Selemani is part of the Global Guides program at the Penn Museum in Philadelphia.

“I share my own stories,” he said.

He’s one of seven guides offering tours of galleries, with exhibits that represent the regions they come from: Africa, the Middle East, along with Mexico and Central America. Some are immigrants, while others are refugees, like Selemani.

He fled his home in the Democratic Republic of Congo and spent 19 years in Tanzania as a refugee, before coming to the U.S. five years ago.

“I left my country because of the war,” he said. “There’s war in my country.”

For the museum, the program offers a chance to back up their collections with real-life experiences.

“The more I talk about this, the more it occurs to me that this is kind of a no-brainer,” said Ellen Owens, the Penn Museum’s director of engagement.

She said the museum found the Global Guides helped attract 300 more visitors, just in the last three months. Owens added that about a half-dozen other museums have reached out to them--including the Metropolitan Museum in New York City--to learn more about their Global Guides program.

“We really wanted people to feel more connected to our objects,” she said. “When objects are so old – 5,000, 7,000 years old -- it's really hard to bridge the gap between now and life now, and life way back then.”

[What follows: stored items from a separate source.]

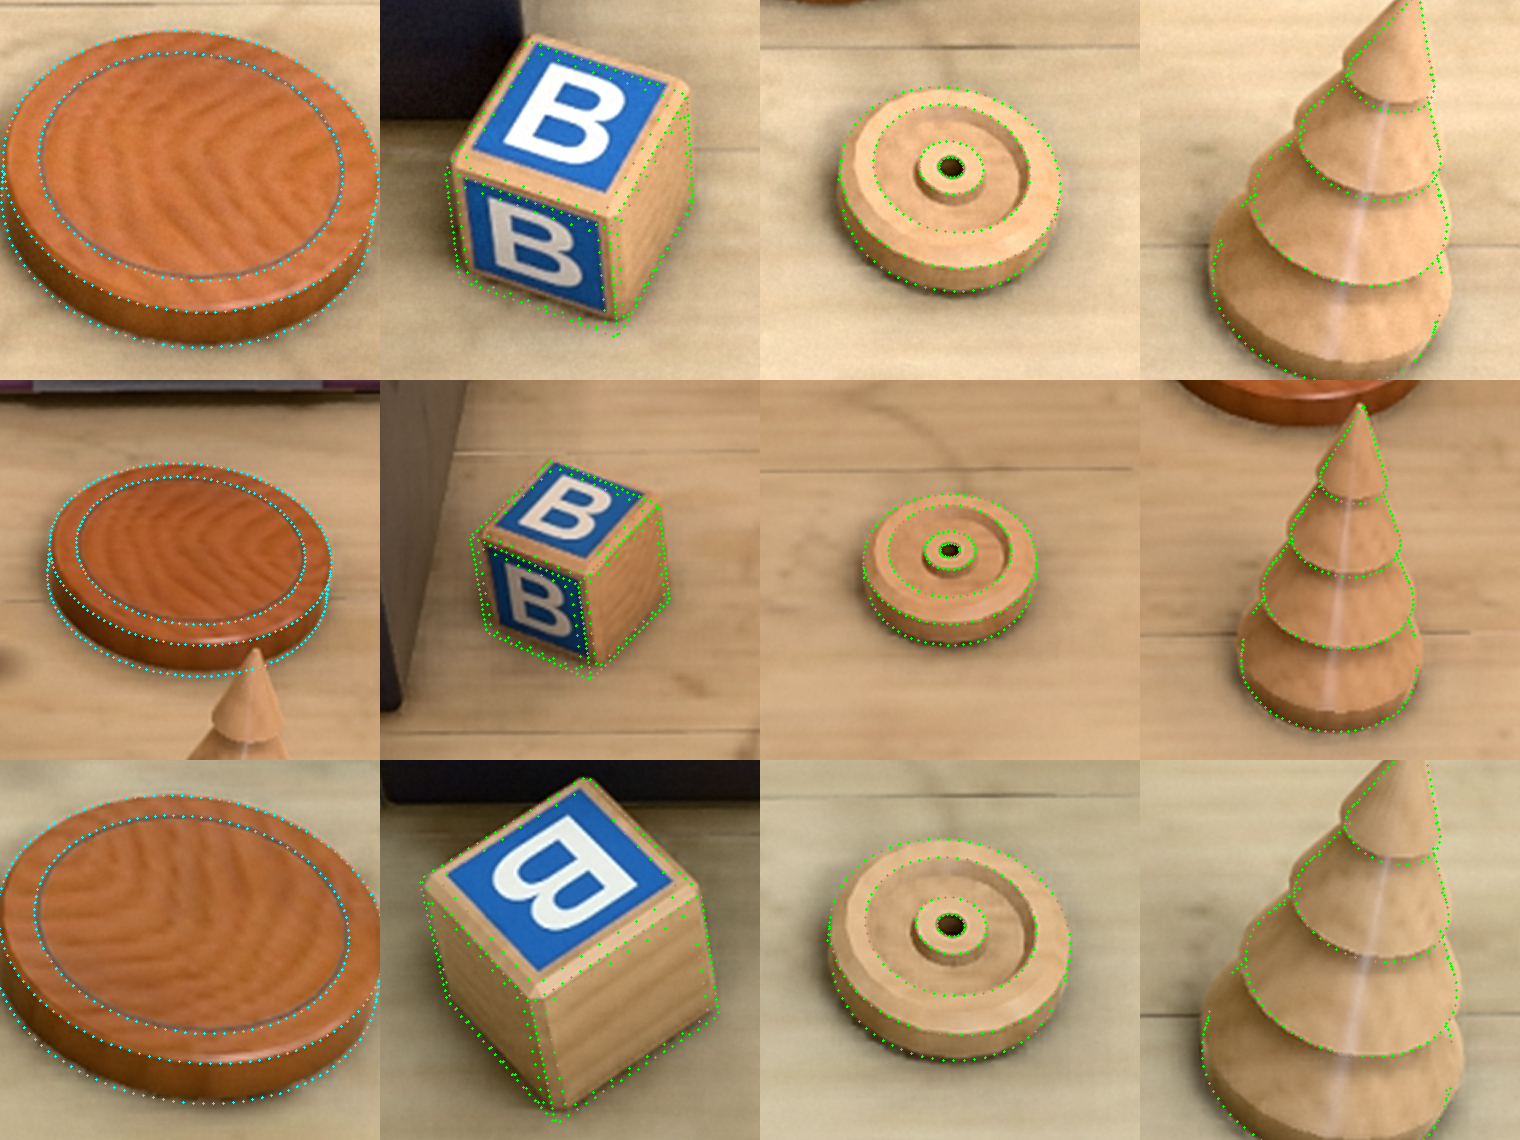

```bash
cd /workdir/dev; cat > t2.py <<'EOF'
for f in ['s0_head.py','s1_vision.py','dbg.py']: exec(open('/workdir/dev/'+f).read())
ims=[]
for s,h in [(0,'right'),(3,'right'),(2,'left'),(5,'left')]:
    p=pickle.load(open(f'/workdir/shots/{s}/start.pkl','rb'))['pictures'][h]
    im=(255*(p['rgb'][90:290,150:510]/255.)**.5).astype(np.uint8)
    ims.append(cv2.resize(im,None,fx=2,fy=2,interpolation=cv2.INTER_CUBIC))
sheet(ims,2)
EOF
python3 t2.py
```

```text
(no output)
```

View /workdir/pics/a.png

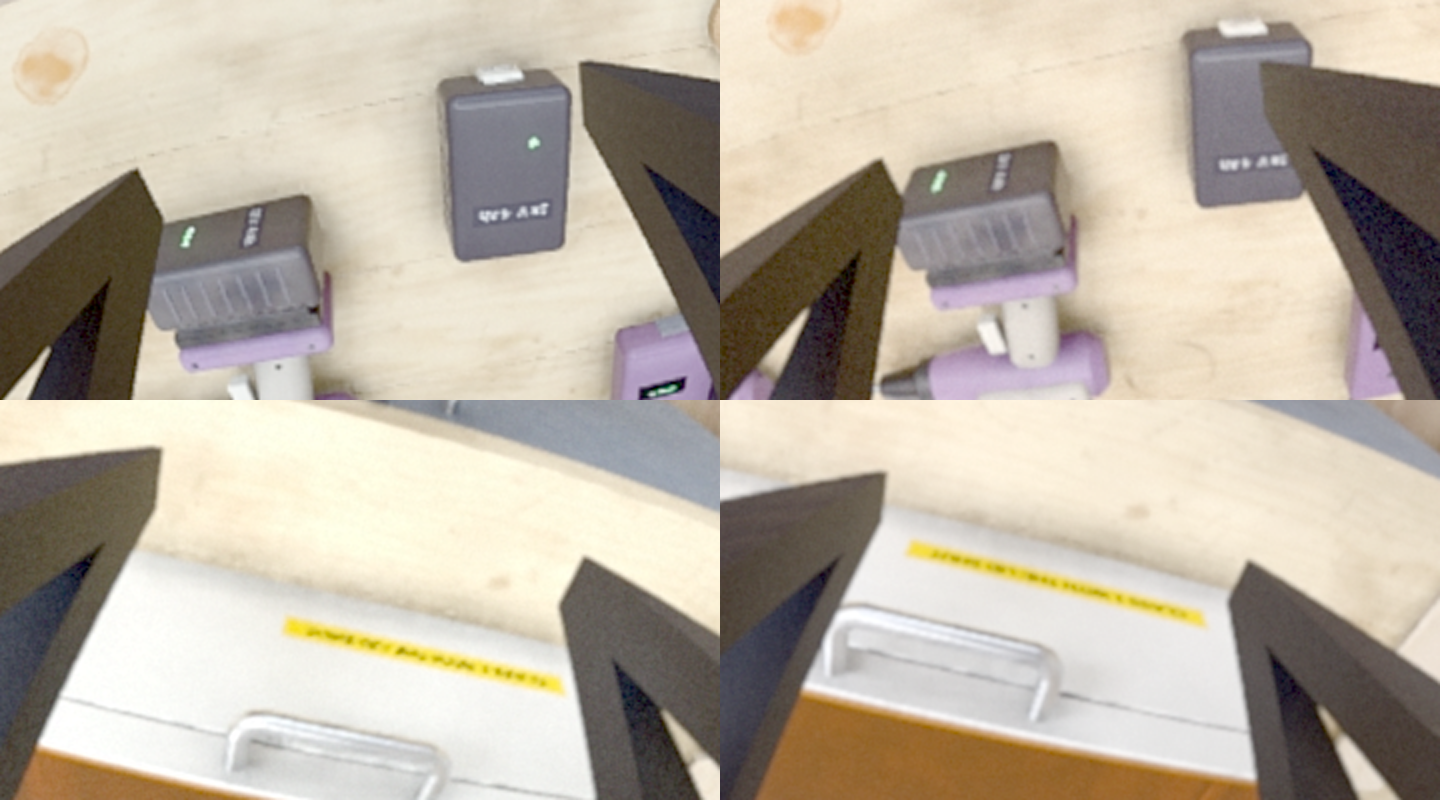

The Global Guides program got its start in 2018 in the Mideast Gallery. Last year, they were able to expand the program to other galleries, including the Africa gallery.

For Selemani, it’s a chance to talk about things on display from his home country, like one large, curved drum -- a type he’s seen used before.

“It’s a big drum,” he said, “and I call that drum a ‘radio station without microphone.’”

He calls it that because the sound generated by beating on the drum can travel up to 10 miles, so the drum is used to communicate messages from village to village. It’s a detail that visitors might not realize were it not for Selemani, who feels grateful for the chance to talk about it.

“I’m happy in the United States, because I’m free,” he said. “I work any time I want to go to work, and I feel safe where I’m living.”

It is a way of living and sharing his home culture in his new home.